Em partes da economia americana, a dor é real. Os preços de bens duráveis — uma categoria que inclui eletrodomésticos e automóveis — subiram mais de 3% em ritmo anual no segundo trimestre de 2025, o aumento mais rápido desde o início dos anos 1990 (excluindo o período da pandemia de covid-19). O preço dos brinquedos, a maioria importada da China, cresce quase 5%, uma alta igualmente incomum.
No total, nossas estimativas indicam que as tarifas estão adicionando cerca de 0,3 ponto porcentual à inflação. O emprego também enfraqueceu nos setores mais expostos às tarifas, como manufatura e varejo; os empresários culpam os custos mais altos e a incerteza.

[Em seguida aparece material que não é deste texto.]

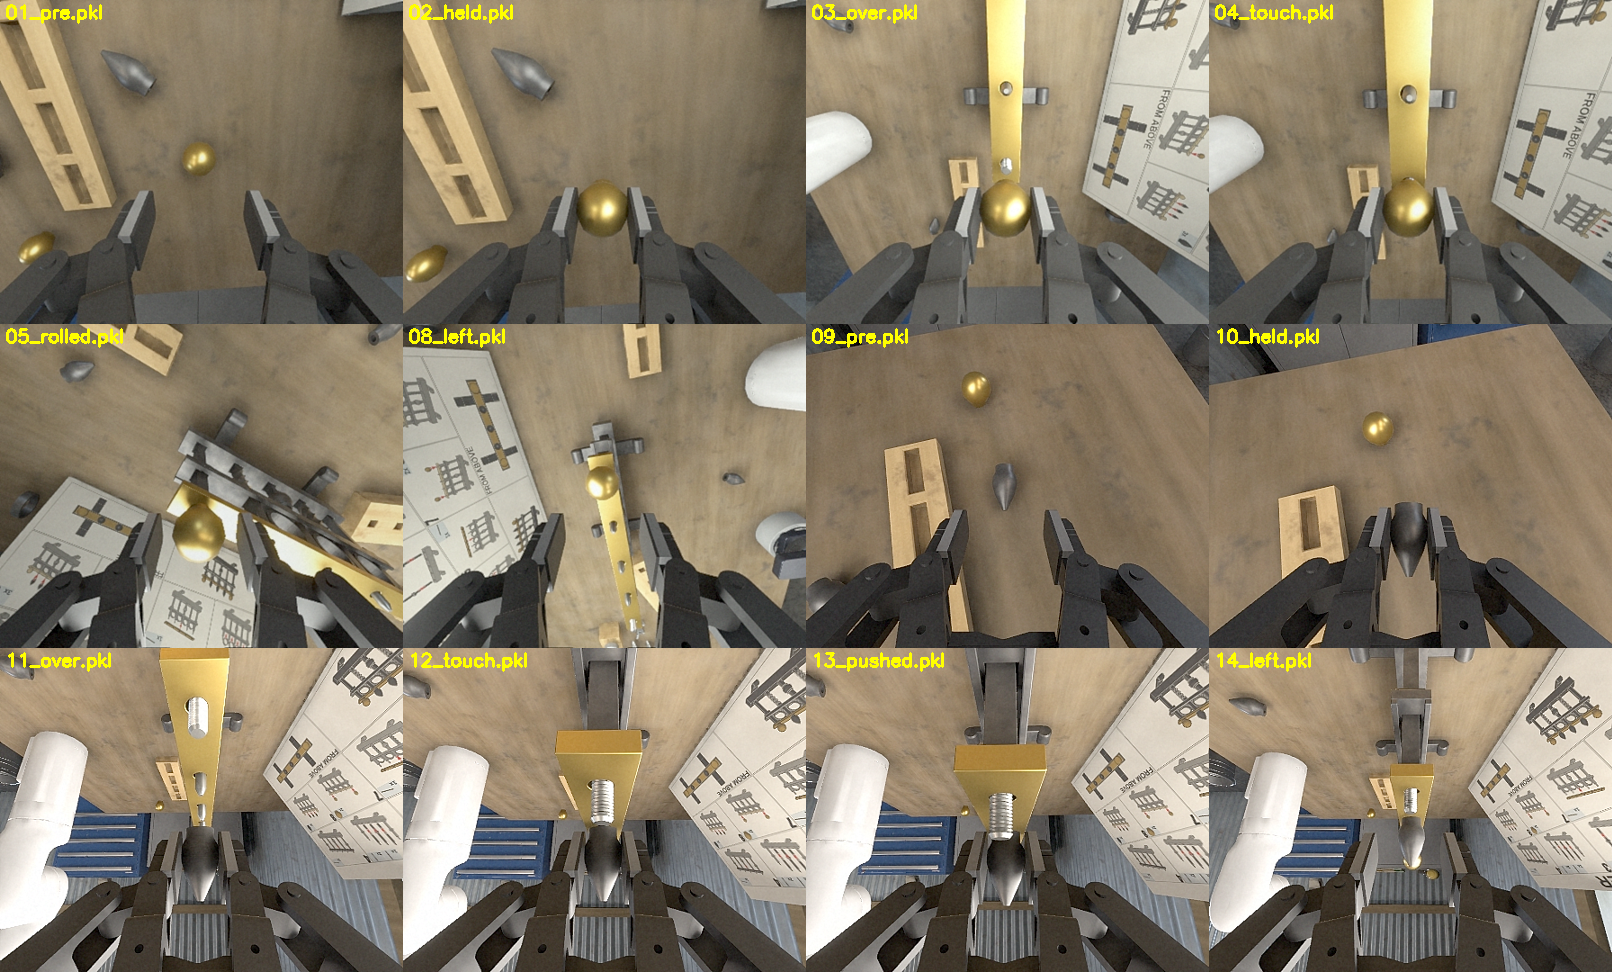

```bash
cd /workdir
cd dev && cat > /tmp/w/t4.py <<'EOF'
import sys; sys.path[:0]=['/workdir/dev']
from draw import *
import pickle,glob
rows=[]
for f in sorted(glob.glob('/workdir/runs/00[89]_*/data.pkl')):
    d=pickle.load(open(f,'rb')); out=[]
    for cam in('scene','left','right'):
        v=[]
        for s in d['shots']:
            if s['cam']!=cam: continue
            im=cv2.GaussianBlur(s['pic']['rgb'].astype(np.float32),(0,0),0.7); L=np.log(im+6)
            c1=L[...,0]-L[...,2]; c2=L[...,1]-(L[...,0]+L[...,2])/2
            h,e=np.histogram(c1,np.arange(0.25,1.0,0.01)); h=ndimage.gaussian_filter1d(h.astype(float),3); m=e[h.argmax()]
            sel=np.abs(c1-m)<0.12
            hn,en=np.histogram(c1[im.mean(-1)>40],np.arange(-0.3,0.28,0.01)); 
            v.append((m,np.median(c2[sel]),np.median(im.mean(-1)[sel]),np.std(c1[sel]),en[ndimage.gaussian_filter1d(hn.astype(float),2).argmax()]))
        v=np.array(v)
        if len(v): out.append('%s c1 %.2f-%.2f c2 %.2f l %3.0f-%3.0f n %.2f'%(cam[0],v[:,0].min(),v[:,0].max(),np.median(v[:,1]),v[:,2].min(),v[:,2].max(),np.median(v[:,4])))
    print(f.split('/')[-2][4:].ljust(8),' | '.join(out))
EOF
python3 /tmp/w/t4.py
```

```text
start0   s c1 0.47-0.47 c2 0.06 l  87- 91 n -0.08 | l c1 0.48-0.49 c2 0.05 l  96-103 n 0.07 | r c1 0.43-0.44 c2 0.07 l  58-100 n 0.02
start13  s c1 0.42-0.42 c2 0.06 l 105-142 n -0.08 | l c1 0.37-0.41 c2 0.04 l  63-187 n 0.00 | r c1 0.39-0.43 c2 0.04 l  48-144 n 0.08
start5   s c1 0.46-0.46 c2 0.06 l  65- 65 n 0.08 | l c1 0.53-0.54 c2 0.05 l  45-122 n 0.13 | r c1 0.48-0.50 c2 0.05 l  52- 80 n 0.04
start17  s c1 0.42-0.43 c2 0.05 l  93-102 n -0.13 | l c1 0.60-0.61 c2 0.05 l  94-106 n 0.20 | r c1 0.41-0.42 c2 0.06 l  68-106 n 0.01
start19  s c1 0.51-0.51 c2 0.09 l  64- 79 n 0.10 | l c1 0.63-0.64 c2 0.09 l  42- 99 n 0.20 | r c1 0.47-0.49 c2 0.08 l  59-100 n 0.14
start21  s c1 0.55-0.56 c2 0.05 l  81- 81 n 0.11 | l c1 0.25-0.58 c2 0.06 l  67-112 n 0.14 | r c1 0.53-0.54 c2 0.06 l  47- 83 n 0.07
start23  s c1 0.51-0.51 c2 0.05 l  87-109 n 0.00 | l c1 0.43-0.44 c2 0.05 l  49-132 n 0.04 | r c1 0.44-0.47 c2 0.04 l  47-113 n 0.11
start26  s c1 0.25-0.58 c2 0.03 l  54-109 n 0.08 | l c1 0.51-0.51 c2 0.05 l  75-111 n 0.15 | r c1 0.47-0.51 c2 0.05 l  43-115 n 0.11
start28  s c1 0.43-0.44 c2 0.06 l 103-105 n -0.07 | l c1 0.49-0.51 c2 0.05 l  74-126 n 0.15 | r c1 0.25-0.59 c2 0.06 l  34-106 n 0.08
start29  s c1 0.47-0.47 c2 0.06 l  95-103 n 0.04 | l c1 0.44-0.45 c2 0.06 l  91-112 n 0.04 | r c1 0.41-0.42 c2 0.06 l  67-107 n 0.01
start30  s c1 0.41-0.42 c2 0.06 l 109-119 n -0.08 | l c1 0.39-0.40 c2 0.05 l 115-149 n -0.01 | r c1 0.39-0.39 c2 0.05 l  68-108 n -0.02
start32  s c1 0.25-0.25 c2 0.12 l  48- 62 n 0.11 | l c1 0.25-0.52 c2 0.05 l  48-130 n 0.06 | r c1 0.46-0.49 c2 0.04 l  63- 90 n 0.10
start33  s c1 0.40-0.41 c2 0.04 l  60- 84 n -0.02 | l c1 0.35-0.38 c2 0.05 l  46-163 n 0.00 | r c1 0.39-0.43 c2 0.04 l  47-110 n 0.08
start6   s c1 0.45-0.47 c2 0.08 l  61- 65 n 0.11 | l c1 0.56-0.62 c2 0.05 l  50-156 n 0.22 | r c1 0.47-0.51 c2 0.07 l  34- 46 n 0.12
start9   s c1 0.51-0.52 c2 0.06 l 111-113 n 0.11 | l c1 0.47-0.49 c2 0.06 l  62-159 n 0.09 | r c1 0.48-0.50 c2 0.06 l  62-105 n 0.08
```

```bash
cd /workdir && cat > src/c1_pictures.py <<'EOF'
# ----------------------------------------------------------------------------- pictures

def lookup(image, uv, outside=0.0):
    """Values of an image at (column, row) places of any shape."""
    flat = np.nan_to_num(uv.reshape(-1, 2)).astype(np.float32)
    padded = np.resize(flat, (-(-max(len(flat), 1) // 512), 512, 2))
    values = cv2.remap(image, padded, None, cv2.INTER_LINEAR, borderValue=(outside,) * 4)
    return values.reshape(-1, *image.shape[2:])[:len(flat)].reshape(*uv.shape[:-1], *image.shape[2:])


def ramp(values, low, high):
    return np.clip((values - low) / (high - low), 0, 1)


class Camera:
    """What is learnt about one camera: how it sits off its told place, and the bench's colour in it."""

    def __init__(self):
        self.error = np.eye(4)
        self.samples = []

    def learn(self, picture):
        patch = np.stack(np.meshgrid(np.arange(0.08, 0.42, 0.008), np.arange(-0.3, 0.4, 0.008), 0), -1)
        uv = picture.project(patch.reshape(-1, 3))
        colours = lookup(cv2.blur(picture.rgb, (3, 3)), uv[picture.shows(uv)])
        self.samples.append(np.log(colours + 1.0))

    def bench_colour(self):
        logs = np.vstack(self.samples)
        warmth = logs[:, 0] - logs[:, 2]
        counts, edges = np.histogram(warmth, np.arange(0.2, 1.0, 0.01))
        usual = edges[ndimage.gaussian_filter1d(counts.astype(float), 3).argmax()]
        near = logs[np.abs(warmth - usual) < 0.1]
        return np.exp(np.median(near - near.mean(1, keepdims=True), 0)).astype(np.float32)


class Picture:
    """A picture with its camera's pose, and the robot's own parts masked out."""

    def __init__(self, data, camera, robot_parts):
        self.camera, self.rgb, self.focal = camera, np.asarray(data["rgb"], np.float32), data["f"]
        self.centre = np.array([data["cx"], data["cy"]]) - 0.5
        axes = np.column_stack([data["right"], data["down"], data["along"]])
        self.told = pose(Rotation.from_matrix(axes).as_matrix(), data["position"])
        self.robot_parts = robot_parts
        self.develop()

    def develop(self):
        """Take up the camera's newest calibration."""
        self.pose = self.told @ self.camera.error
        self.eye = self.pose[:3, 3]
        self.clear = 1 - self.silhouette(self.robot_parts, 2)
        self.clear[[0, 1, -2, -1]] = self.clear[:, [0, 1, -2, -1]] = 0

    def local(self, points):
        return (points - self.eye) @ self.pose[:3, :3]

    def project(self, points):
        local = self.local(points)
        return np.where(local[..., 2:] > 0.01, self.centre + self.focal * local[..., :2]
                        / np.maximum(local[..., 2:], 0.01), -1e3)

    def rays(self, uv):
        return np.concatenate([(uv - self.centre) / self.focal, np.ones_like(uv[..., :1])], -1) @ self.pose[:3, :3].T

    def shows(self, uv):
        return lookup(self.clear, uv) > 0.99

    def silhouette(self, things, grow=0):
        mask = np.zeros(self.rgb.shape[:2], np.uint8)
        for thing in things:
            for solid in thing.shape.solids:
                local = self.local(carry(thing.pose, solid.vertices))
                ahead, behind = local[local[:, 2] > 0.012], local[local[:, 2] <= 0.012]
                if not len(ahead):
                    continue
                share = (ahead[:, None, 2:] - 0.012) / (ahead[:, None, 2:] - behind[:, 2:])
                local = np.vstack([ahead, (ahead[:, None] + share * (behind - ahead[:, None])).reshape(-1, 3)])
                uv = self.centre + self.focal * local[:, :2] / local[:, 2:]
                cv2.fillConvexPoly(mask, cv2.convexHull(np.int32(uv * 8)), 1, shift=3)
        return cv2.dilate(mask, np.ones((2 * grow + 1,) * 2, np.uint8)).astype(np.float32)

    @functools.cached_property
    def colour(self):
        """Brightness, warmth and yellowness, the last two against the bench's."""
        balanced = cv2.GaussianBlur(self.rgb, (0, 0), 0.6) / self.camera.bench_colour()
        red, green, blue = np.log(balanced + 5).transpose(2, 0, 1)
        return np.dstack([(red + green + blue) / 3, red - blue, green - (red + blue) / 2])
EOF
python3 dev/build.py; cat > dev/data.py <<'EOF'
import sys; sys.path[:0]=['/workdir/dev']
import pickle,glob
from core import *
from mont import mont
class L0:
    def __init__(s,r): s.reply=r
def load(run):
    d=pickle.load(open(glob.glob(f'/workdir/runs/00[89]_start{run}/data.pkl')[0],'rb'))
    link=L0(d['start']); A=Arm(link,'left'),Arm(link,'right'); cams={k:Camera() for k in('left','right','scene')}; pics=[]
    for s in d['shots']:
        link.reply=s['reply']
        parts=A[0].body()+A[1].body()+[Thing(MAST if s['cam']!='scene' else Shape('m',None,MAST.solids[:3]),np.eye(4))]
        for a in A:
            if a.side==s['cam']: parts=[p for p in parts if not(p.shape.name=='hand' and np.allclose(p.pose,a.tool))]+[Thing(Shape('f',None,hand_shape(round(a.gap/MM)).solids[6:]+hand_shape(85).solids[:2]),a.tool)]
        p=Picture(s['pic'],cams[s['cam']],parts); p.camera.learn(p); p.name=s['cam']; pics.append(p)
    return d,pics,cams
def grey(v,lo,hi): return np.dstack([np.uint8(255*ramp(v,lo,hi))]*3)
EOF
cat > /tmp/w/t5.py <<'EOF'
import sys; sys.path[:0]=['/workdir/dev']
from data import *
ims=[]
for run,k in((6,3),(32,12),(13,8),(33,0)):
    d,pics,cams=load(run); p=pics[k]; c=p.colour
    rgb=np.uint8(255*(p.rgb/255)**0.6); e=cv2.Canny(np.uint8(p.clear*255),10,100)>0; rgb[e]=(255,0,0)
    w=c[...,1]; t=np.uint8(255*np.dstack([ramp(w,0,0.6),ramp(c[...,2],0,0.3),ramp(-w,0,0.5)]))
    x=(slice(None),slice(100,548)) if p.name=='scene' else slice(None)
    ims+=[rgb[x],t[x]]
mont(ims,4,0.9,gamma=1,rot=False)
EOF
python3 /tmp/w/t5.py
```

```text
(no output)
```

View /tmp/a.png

O sentimento do consumidor em setembro estava 20% abaixo do nível de um ano atrás. Em comparação com um mundo sem tarifas, os Estados Unidos estão em pior situação.
Mesmo assim, seis meses depois, o ajuste completo ainda não chegou. Não há uma inflação fora de controle. A economia americana cresceu 3,8% em ritmo anualizado no segundo trimestre; o Federal Reserve de Atlanta prevê algo semelhante para o terceiro. Os consumidores continuam gastando, as empresas investindo e o mercado de ações em alta. As perspectivas também melhoraram em outras partes do mundo. Em setembro, a OCDE elevou sua projeção de crescimento global para 3,2%, contra 2,9% três meses antes.
Por que as boas notícias?
Uma razão é que as tarifas foram mais brandas do que o anunciado. Em abril, estimava-se que a taxa média americana estava próxima de 30%; hoje, os mesmos modelos a colocam em cerca de 18%. Trump ameaçou a China com tarifas de 145%, mas, em setembro, estava aplicando taxas de pouco mais de um terço disso. As da Coreia do Sul caíram de 25% prometidos para 15%.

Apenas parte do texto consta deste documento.